The fact that these killers go uncaught or arrested in the vast majority of cases in Mexico has led some Mexicans to protest that authorities only investigate such disappearances when they are high-profile cases involving foreigners.

Robinson said his sons’ bodies, or their ashes, would ultimately be returned to Australia.

“Now is the time to return them to their families and friends,” she said. “And the ocean waits in Australia.”

Prosecutors identified three people as potential suspects, two of whom were arrested in possession of methamphetamines. One of them, a woman, had one of the victims’ cell phones when she was arrested. Prosecutors said both men were being held pending drug charges but remained suspects in the killings.

A third man was arrested for a crime amounting to kidnapping, but that was before the bodies were found. It’s unclear when or if he might face further charges.

The third man is said to have directly participated in the murders. In accordance with Mexican law, prosecutors identified him by his first name, Jesús Gerardo, aka “el Kekas,” a slang word meaning quesadillas, or cheese-filled tortillas.

His criminal record included drug trafficking, vehicle theft and domestic violence, and authorities said they were certain other people were involved.

Australian Prime Minister Anthony Albanese told a radio station in the Robinsons’ hometown of Perth, Western Australia, that all parents felt the loss of the family.
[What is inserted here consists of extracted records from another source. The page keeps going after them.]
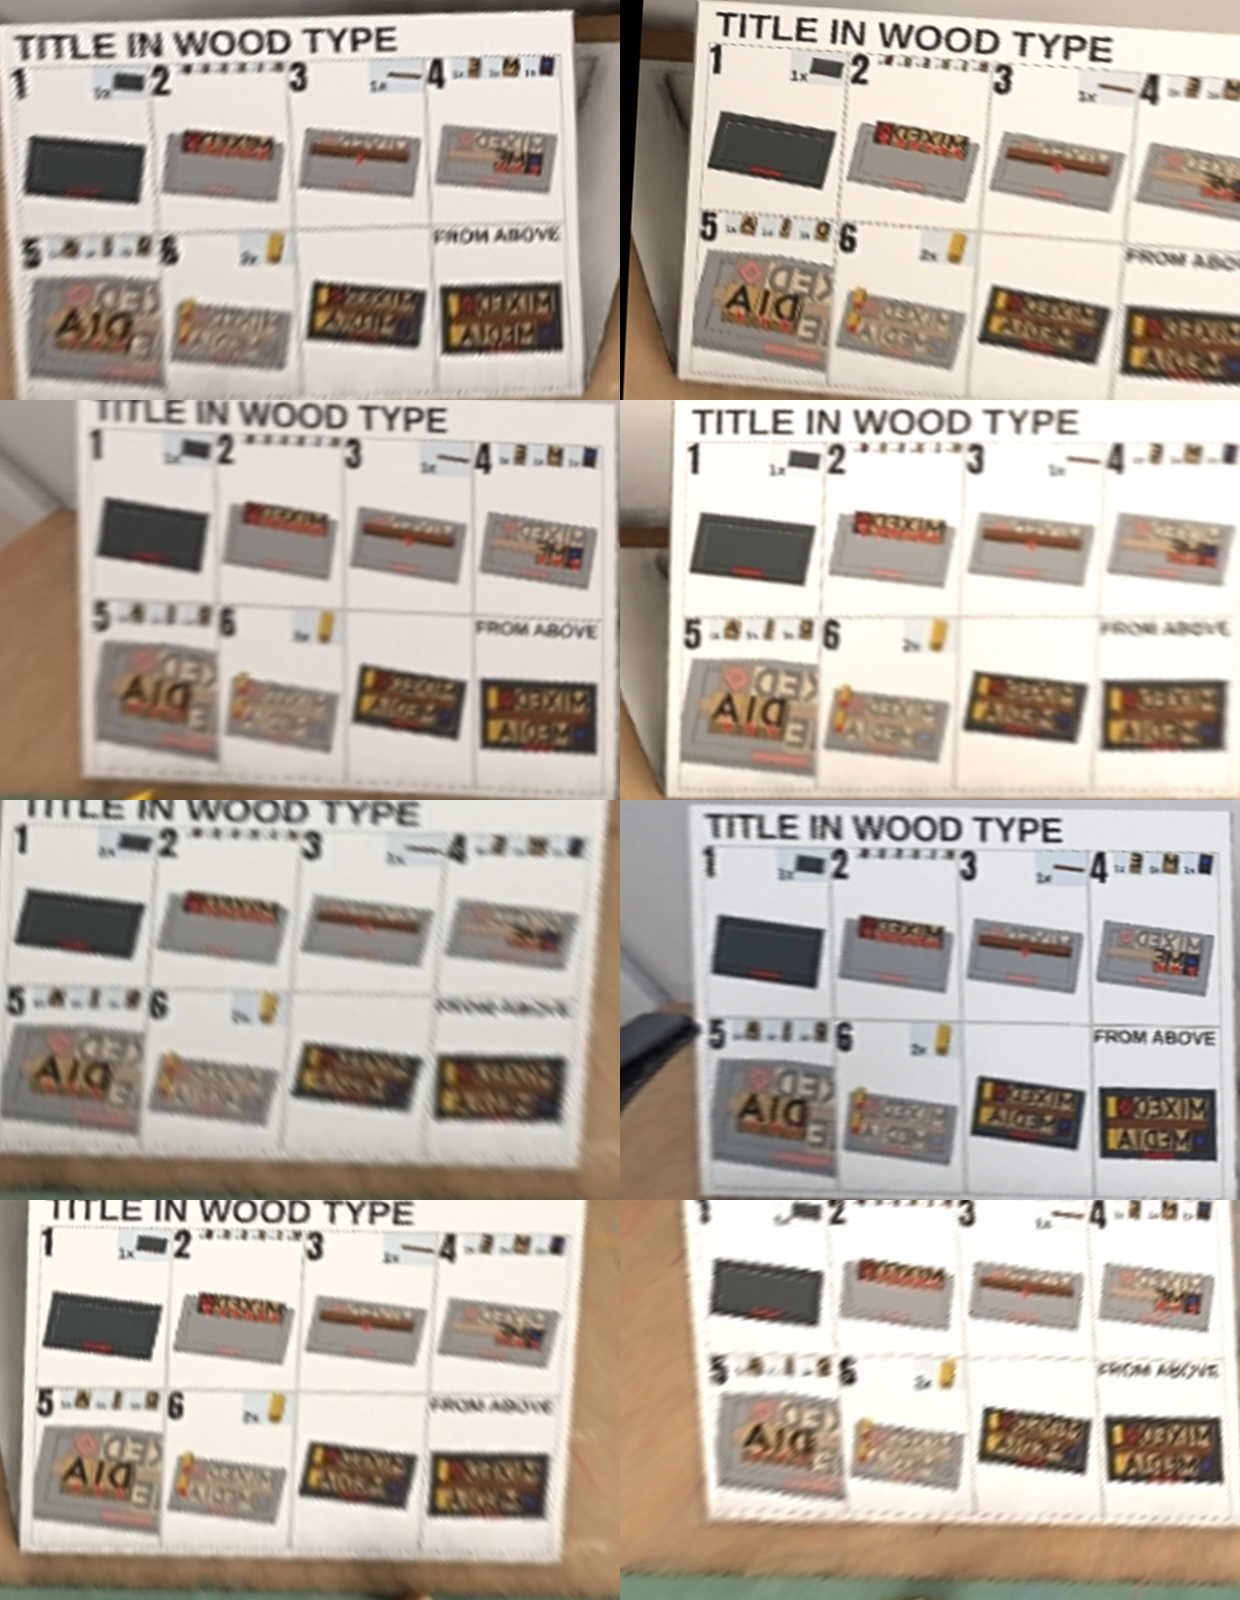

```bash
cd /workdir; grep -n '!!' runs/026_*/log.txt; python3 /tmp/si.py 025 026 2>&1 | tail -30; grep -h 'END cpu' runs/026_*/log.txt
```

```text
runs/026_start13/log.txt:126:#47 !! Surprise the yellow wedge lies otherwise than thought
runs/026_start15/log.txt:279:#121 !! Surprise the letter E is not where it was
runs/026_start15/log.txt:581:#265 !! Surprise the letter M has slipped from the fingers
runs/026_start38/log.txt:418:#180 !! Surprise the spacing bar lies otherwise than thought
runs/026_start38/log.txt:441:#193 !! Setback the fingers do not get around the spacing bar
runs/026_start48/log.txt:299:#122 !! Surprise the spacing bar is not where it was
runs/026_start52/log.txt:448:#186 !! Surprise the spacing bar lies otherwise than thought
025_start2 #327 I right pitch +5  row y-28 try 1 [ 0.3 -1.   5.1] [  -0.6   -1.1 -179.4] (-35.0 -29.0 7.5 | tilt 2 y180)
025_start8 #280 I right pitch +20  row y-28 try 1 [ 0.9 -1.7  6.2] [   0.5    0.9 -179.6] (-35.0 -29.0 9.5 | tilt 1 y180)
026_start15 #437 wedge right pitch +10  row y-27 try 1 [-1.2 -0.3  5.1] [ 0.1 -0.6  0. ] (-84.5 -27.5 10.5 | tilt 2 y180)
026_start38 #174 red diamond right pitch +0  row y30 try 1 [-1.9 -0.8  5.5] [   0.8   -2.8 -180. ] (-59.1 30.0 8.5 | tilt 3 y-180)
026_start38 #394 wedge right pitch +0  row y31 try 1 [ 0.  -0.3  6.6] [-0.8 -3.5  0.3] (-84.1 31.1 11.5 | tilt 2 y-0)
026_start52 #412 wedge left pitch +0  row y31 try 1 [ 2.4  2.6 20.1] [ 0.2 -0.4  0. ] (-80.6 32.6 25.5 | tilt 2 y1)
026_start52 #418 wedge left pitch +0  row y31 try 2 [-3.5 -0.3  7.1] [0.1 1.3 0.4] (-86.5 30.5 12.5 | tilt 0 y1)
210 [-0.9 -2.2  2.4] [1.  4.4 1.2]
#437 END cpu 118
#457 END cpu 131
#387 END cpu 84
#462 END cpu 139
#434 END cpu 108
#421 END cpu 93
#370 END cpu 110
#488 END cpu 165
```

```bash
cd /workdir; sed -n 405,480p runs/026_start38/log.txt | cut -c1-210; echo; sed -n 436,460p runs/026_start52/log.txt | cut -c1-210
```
“I think the hearts of the whole nation go out to the parents of Callum and Jake Robinson. It’s every parent’s worst nightmare to lose a son or daughter. Losing these two brothers is just horrible and my deepest sympathies and condolences and I’m sure the entire nation is with the parents and other family and friends of these two young Australians,” Albanese told Perth Radio 6PR.

Albanese said it reminded him of his only child, Nathan Albanese’s, trip last year, when he was 22, to a music festival in Spain.

“You worry, but you also think it’s part of the Australian right of passage, traveling with a backpack and meeting people and that’s also how you grow as a person, so you want to encourage them,” Albanese said.

In 2015, two australian surfers, Adam Coleman and Dean Lucas, were killed in western Sinaloa state, across the Gulf of California – also known as the Sea of ​​Cortés – from the Baja Peninsula. Authorities said they were victims of highwaymen. Three suspects were arrested in this case.